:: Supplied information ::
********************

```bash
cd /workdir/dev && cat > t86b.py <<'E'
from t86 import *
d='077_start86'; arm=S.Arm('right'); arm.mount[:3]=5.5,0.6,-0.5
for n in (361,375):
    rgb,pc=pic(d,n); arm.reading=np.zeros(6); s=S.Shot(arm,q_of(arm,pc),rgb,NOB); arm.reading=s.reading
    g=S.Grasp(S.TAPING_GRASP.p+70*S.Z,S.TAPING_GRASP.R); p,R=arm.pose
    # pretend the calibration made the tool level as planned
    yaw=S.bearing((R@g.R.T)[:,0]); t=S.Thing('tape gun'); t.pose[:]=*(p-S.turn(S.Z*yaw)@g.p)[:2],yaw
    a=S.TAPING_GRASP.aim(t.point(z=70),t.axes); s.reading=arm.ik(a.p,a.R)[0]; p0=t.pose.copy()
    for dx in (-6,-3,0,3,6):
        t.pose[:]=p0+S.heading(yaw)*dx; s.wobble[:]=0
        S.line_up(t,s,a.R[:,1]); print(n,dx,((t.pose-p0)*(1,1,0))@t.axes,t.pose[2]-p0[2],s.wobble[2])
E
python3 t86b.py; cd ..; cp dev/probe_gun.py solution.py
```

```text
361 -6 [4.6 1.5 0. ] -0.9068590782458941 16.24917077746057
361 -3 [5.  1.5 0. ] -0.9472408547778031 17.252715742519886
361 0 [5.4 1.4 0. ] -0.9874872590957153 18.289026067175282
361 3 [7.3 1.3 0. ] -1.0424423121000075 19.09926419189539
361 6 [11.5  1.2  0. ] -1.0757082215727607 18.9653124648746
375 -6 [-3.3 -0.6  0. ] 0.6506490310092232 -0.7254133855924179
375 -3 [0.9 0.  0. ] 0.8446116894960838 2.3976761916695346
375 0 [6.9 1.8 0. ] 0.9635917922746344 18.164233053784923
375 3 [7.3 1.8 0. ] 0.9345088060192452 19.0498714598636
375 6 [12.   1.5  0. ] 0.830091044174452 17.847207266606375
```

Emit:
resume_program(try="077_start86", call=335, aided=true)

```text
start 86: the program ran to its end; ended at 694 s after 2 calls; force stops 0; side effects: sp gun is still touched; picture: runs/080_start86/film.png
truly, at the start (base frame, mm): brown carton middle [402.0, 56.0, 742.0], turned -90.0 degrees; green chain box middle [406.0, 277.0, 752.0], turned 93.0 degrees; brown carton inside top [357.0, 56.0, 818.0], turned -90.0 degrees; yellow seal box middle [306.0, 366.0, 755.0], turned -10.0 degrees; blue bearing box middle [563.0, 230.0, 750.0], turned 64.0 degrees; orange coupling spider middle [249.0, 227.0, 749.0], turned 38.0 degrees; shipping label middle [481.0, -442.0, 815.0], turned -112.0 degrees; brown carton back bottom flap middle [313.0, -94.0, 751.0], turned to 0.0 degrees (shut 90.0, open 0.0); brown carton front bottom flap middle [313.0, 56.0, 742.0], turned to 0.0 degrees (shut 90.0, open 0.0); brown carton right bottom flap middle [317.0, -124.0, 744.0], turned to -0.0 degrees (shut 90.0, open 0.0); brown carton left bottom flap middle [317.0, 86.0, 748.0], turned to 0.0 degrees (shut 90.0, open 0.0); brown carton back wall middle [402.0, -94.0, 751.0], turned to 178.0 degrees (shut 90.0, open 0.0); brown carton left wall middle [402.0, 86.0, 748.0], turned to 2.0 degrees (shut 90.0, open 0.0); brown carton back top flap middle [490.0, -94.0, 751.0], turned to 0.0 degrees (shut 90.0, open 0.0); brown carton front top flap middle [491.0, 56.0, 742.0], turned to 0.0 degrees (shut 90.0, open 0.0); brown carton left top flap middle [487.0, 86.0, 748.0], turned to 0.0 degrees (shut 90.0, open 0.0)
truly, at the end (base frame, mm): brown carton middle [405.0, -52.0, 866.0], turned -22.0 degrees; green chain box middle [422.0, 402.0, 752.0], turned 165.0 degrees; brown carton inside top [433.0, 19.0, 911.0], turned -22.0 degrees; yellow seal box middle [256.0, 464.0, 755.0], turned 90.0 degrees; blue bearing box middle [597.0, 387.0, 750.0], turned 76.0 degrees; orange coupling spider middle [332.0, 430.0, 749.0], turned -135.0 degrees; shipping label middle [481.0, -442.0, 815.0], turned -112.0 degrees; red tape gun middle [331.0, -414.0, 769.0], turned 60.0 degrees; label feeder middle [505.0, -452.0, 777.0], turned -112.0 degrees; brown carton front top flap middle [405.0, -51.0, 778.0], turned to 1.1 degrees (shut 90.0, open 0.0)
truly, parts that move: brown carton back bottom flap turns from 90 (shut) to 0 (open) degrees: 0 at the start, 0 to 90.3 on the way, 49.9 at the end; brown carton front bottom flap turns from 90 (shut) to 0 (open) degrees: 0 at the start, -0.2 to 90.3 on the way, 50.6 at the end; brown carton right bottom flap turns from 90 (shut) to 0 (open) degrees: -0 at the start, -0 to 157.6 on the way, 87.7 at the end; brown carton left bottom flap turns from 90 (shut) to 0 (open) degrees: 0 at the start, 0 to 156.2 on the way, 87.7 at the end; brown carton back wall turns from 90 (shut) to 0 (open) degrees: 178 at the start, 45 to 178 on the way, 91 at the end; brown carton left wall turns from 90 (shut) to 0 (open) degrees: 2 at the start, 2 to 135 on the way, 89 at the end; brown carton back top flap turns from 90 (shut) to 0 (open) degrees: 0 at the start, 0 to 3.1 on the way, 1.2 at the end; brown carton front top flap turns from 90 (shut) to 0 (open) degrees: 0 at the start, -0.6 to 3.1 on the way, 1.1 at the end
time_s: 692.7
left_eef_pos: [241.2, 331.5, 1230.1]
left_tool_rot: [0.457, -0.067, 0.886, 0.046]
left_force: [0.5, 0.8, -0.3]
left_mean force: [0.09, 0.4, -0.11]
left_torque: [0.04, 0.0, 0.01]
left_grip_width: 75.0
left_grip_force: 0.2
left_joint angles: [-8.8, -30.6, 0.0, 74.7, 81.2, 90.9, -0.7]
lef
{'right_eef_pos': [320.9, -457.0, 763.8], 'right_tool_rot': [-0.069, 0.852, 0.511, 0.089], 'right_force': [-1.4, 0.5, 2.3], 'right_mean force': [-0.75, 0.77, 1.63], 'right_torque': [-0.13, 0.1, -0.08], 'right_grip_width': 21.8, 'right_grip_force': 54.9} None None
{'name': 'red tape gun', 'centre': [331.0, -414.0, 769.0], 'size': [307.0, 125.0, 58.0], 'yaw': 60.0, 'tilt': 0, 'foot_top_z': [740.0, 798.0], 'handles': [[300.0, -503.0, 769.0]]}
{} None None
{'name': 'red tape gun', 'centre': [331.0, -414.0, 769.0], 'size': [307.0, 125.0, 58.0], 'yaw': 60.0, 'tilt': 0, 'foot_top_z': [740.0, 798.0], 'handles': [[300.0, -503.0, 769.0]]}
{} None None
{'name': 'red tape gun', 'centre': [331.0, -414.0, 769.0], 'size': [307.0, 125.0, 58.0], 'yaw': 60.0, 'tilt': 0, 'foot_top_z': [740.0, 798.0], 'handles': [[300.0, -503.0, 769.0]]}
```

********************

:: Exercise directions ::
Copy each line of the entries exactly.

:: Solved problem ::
```bash
cd /workdir/dev && cat > t86b.py <<'E'
from t86 import *
d='077_start86'; arm=S.Arm('right'); arm.mount[:3]=5.5,0.6,-0.5
for n in (361,375):
    rgb,pc=pic(d,n); arm.reading=np.zeros(6); s=S.Shot(arm,q_of(arm,pc),rgb,NOB); arm.reading=s.reading
    g=S.Grasp(S.TAPING_GRASP.p+70*S.Z,S.TAPING_GRASP.R); p,R=arm.pose
    # pretend the calibration made the tool level as planned
    yaw=S.bearing((R@g.R.T)[:,0]); t=S.Thing('tape gun'); t.pose[:]=*(p-S.turn(S.Z*yaw)@g.p)[:2],yaw
    a=S.TAPING_GRASP.aim(t.point(z=70),t.axes); s.reading=arm.ik(a.p,a.R)[0]; p0=t.pose.copy()
    for dx in (-6,-3,0,3,6):
        t.pose[:]=p0+S.heading(yaw)*dx; s.wobble[:]=0
        S.line_up(t,s,a.R[:,1]); print(n,dx,((t.pose-p0)*(1,1,0))@t.axes,t.pose[2]-p0[2],s.wobble[2])
E
python3 t86b.py; cd ..; cp dev/probe_gun.py solution.py
```

```text
361 -6 [4.6 1.5 0. ] -0.9068590782458941 16.24917077746057
361 -3 [5.  1.5 0. ] -0.9472408547778031 17.252715742519886
361 0 [5.4 1.4 0. ] -0.9874872590957153 18.289026067175282
361 3 [7.3 1.3 0. ] -1.0424423121000075 19.09926419189539
361 6 [11.5  1.2  0. ] -1.0757082215727607 18.9653124648746
375 -6 [-3.3 -0.6  0. ] 0.6506490310092232 -0.7254133855924179
375 -3 [0.9 0.  0. ] 0.8446116894960838 2.3976761916695346
375 0 [6.9 1.8 0. ] 0.9635917922746344 18.164233053784923
375 3 [7.3 1.8 0. ] 0.9345088060192452 19.0498714598636
375 6 [12.   1.5  0. ] 0.830091044174452 17.847207266606375
```

Emit:
resume_program(try="077_start86", call=335, aided=true)

```text
start 86: the program ran to its end; ended at 694 s after 2 calls; force stops 0; side effects: sp gun is still touched; picture: runs/080_start86/film.png
truly, at the start (base frame, mm): brown carton middle [402.0, 56.0, 742.0], turned -90.0 degrees; green chain box middle [406.0, 277.0, 752.0], turned 93.0 degrees; brown carton inside top [357.0, 56.0, 818.0], turned -90.0 degrees; yellow seal box middle [306.0, 366.0, 755.0], turned -10.0 degrees; blue bearing box middle [563.0, 230.0, 750.0], turned 64.0 degrees; orange coupling spider middle [249.0, 227.0, 749.0], turned 38.0 degrees; shipping label middle [481.0, -442.0, 815.0], turned -112.0 degrees; brown carton back bottom flap middle [313.0, -94.0, 751.0], turned to 0.0 degrees (shut 90.0, open 0.0); brown carton front bottom flap middle [313.0, 56.0, 742.0], turned to 0.0 degrees (shut 90.0, open 0.0); brown carton right bottom flap middle [317.0, -124.0, 744.0], turned to -0.0 degrees (shut 90.0, open 0.0); brown carton left bottom flap middle [317.0, 86.0, 748.0], turned to 0.0 degrees (shut 90.0, open 0.0); brown carton back wall middle [402.0, -94.0, 751.0], turned to 178.0 degrees (shut 90.0, open 0.0); brown carton left wall middle [402.0, 86.0, 748.0], turned to 2.0 degrees (shut 90.0, open 0.0); brown carton back top flap middle [490.0, -94.0, 751.0], turned to 0.0 degrees (shut 90.0, open 0.0); brown carton front top flap middle [491.0, 56.0, 742.0], turned to 0.0 degrees (shut 90.0, open 0.0); brown carton left top flap middle [487.0, 86.0, 748.0], turned to 0.0 degrees (shut 90.0, open 0.0)
truly, at the end (base frame, mm): brown carton middle [405.0, -52.0, 866.0], turned -22.0 degrees; green chain box middle [422.0, 402.0, 752.0], turned 165.0 degrees; brown carton inside top [433.0, 19.0, 911.0], turned -22.0 degrees; yellow seal box middle [256.0, 464.0, 755.0], turned 90.0 degrees; blue bearing box middle [597.0, 387.0, 750.0], turned 76.0 degrees; orange coupling spider middle [332.0, 430.0, 749.0], turned -135.0 degrees; shipping label middle [481.0, -442.0, 815.0], turned -112.0 degrees; red tape gun middle [331.0, -414.0, 769.0], turned 60.0 degrees; label feeder middle [505.0, -452.0, 777.0], turned -112.0 degrees; brown carton front top flap middle [405.0, -51.0, 778.0], turned to 1.1 degrees (shut 90.0, open 0.0)
truly, parts that move: brown carton back bottom flap turns from 90 (shut) to 0 (open) degrees: 0 at the start, 0 to 90.3 on the way, 49.9 at the end; brown carton front bottom flap turns from 90 (shut) to 0 (open) degrees: 0 at the start, -0.2 to 90.3 on the way, 50.6 at the end; brown carton right bottom flap turns from 90 (shut) to 0 (open) degrees: -0 at the start, -0 to 157.6 on the way, 87.7 at the end; brown carton left bottom flap turns from 90 (shut) to 0 (open) degrees: 0 at the start, 0 to 156.2 on the way, 87.7 at the end; brown carton back wall turns from 90 (shut) to 0 (open) degrees: 178 at the start, 45 to 178 on the way, 91 at the end; brown carton left wall turns from 90 (shut) to 0 (open) degrees: 2 at the start, 2 to 135 on the way, 89 at the end; brown carton back top flap turns from 90 (shut) to 0 (open) degrees: 0 at the start, 0 to 3.1 on the way, 1.2 at the end; brown carton front top flap turns from 90 (shut) to 0 (open) degrees: 0 at the start, -0.6 to 3.1 on the way, 1.1 at the end
time_s: 692.7
left_eef_pos: [241.2, 331.5, 1230.1]
left_tool_rot: [0.457, -0.067, 0.886, 0.046]
left_force: [0.5, 0.8, -0.3]
left_mean force: [0.09, 0.4, -0.11]
left_torque: [0.04, 0.0, 0.01]
left_grip_width: 75.0
left_grip_force: 0.2
left_joint angles: [-8.8, -30.6, 0.0, 74.7, 81.2, 90.9, -0.7]
lef
{'right_eef_pos': [320.9, -457.0, 763.8], 'right_tool_rot': [-0.069, 0.852, 0.511, 0.089], 'right_force': [-1.4, 0.5, 2.3], 'right_mean force': [-0.75, 0.77, 1.63], 'right_torque': [-0.13, 0.1, -0.08], 'right_grip_width': 21.8, 'right_grip_force': 54.9} None None
{'name': 'red tape gun', 'centre': [331.0, -414.0, 769.0], 'size': [307.0, 125.0, 58.0], 'yaw': 60.0, 'tilt': 0, 'foot_top_z': [740.0, 798.0], 'handles': [[300.0, -503.0, 769.0]]}
{} None None
{'name': 'red tape gun', 'centre': [331.0, -414.0, 769.0], 'size': [307.0, 125.0, 58.0], 'yaw': 60.0, 'tilt': 0, 'foot_top_z': [740.0, 798.0], 'handles': [[300.0, -503.0, 769.0]]}
{} None None
{'name': 'red tape gun', 'centre': [331.0, -414.0, 769.0], 'size': [307.0, 125.0, 58.0], 'yaw': 60.0, 'tilt': 0, 'foot_top_z': [740.0, 798.0], 'handles': [[300.0, -503.0, 769.0]]}
```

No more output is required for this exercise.